At this point in the process, I am already sick of New Moon. I’m tired of all the lame CG wolf transformations and ads that feature Robert Pattinson in full Robert Smith meets Morrissey pompadour pout mode. One day, a decade or so from now, when the young British thesp is a twice-rehabbed middle-aged “special guest” at a third rate Sci-Fi/Fantasy convention we’ll perhaps hear how it really feels to be the inadvertent idol of a million frustrated female’s latent fantasies. Until then, we get lots of pale-faced fawning and little else. Indeed, if the Twilight films were anything more than excuses for high school puppy love played out among the proposed cosmic consequences of a life in service of the supernatural, we’d have something more solid. As it stands, Meyers is just mimicking the lovelorn shtick from Dan Curtis’ far superior Dark Shadows – and doing a dreadful job of it at that.

Indeed, if there were any justice in this land, Barnabas Collins and Lestat de Lioncourt would rise from their own fictional coffins and drain this disaster of its crotch-moistening life force immediately. Even better, Bram Stoker and several other authors of note should take up undead arms against Ms. Meyer and teach her a thing or two about destroying the novel as an artform. While this may sound snarky, or even worse, incessantly mean, being bombarded day in and day out by PR people asking if you’d like “exclusive” access to interview and EPK material they’ve already leaked to dozens of other outlets can drive you to such fits of rage. Twilight is being sold so hard and so broadly that you can’t walk into a store of any kind nowadays and not see some symbol of its impact and influx. And again, it’s not like Twilight has tapped into something unseen before. Instead, it’s regurgitating what’s been already done – only this time with the omniscient help of Messageboard Nation to maximize the returns.

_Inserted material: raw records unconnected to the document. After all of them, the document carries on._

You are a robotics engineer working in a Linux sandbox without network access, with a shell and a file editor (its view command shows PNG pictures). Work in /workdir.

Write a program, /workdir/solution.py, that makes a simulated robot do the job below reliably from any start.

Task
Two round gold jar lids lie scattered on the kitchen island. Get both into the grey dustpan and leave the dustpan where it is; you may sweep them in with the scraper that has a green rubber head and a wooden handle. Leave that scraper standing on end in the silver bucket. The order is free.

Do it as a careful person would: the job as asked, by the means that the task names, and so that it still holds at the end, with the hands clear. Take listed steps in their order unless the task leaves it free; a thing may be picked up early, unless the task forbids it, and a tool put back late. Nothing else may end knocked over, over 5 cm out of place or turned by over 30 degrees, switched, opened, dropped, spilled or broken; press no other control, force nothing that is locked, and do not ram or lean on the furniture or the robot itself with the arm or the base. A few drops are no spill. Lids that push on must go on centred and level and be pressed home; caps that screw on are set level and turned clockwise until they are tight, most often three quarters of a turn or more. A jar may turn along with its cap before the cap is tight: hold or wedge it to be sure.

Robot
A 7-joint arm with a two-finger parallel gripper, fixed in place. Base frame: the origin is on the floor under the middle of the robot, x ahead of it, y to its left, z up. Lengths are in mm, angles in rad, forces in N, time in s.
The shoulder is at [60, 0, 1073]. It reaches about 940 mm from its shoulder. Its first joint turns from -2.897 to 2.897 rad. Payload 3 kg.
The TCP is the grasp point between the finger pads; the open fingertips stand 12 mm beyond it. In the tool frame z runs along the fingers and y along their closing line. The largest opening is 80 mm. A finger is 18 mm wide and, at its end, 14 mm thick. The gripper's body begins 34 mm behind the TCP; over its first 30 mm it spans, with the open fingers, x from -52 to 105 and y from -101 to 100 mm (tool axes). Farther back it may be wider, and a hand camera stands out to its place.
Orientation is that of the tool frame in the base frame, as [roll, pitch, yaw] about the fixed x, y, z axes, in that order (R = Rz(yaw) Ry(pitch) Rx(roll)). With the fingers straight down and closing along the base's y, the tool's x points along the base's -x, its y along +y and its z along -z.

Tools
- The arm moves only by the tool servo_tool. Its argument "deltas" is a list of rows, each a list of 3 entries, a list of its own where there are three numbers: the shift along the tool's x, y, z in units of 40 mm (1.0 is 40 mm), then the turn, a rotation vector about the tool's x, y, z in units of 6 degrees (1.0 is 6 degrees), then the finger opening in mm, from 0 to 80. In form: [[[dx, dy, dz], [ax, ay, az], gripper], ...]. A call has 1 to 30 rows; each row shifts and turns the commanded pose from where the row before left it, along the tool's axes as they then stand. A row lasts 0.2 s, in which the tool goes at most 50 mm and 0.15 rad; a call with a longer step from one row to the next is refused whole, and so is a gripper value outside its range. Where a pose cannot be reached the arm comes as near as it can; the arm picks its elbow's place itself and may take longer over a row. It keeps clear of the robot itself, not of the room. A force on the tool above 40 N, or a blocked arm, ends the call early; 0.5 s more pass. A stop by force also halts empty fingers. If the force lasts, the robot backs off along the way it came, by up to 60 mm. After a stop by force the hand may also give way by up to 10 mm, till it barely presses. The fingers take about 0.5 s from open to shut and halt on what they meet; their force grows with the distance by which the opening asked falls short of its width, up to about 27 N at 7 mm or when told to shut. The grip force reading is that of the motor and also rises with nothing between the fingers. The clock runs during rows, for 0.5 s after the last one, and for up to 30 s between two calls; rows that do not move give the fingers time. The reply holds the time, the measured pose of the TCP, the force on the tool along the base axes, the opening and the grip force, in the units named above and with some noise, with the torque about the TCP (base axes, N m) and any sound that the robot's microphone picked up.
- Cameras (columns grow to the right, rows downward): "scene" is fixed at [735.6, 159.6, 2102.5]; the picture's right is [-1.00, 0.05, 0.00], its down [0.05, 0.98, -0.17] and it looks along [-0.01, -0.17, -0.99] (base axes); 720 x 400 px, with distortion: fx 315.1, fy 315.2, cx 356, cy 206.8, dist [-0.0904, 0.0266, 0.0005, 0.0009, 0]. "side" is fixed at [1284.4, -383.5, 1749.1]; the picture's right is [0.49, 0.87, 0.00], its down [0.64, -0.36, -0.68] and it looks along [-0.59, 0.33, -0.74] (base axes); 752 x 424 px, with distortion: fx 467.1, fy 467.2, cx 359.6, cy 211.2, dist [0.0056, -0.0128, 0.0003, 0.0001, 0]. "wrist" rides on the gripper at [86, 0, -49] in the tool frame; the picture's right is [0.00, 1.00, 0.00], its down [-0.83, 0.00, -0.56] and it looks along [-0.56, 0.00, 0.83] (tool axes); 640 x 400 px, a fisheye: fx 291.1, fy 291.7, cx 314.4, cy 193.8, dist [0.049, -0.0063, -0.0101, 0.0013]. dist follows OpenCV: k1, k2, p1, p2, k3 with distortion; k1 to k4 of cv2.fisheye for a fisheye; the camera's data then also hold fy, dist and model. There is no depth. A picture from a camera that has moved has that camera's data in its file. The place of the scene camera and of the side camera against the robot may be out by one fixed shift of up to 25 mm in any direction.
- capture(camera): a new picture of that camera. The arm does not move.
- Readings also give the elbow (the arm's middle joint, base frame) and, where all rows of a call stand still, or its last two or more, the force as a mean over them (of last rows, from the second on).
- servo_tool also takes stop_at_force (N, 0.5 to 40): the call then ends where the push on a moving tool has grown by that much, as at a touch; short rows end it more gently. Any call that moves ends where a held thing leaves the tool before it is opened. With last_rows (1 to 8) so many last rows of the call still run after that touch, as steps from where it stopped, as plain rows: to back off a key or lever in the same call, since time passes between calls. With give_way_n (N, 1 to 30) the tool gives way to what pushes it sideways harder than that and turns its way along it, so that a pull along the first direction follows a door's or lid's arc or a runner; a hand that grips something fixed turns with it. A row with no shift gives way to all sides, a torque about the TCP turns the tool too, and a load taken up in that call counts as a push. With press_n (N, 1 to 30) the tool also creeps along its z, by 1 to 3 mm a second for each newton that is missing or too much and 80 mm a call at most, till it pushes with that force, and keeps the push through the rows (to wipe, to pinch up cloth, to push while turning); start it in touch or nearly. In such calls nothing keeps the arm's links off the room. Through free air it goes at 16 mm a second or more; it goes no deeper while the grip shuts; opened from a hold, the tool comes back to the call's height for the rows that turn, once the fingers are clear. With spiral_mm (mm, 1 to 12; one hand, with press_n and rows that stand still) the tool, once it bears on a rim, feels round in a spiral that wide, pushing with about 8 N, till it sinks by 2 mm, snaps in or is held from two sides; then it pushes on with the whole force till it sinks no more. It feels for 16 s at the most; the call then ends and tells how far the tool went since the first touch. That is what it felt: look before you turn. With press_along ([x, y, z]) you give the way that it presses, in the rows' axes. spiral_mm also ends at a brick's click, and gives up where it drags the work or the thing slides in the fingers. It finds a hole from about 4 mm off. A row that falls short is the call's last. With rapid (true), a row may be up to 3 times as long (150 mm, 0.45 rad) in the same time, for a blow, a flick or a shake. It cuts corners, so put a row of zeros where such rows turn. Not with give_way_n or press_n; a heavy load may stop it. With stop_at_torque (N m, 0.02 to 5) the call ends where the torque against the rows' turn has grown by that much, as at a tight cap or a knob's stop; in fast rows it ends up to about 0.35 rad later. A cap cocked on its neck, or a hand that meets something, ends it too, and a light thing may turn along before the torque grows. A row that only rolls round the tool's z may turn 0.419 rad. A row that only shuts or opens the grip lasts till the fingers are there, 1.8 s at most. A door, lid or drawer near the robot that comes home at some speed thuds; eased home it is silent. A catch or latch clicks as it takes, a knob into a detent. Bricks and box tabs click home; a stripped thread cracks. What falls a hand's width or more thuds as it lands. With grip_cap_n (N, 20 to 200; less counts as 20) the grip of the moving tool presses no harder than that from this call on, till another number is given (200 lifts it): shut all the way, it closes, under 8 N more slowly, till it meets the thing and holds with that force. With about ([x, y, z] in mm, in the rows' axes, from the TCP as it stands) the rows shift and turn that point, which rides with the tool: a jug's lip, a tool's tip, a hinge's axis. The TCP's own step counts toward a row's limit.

So I won’t be heading out to my local Cineplex come Wednesday to stand in line, check through security, settle into the press aisle and wait as numerous dimwits from local radio and TV outlets to work the 96% female audience into an absolute free film froth. I won’t have to listen to the lame trivia questions, the ear-splitting pleadings for one of only 50 available Twilight t-shirts, or the OMG reactions whenever someone mentions a main character’s name. Even with new director Chris Weitz behind the lens (as the man responsible for Down to Earth and The Golden Compass, he is only a middling improvement over previous helmer Catherine Hardwicke), I hold out no hope for the movie – and frankly, why should I. It’s not being made for me. It’s not being marketed to me. It’s not relying on me to show up and swoon over every literal translation from page to motion picture screen.

No, New Moon knows its audience, and knows you will come out in droves. They already have 30 Days of Night‘s David Slade turning over the next cinematic chapter – Eclipse – in the saga, and soon we will have a teaser trailer of that Summer of 2010 travesty to moan about. Even better, some theaters are showing the original Twilight the night before New Moon opens, the better to remind you of how horrid the first experience really was (and how potentially horrid this one could be). Rest assured, the Twilighters themselves couldn’t care less. They are simply ready to spend 120 minutes with their musk-soaked dreams coming to vivid Technicolor life. As with all trends and entertainment whims, it will soon be out of our lives and back in the embarrassments of a favorite now faded, where it belongs. Until them, count me out. Trust me, the makers of New Moon already have.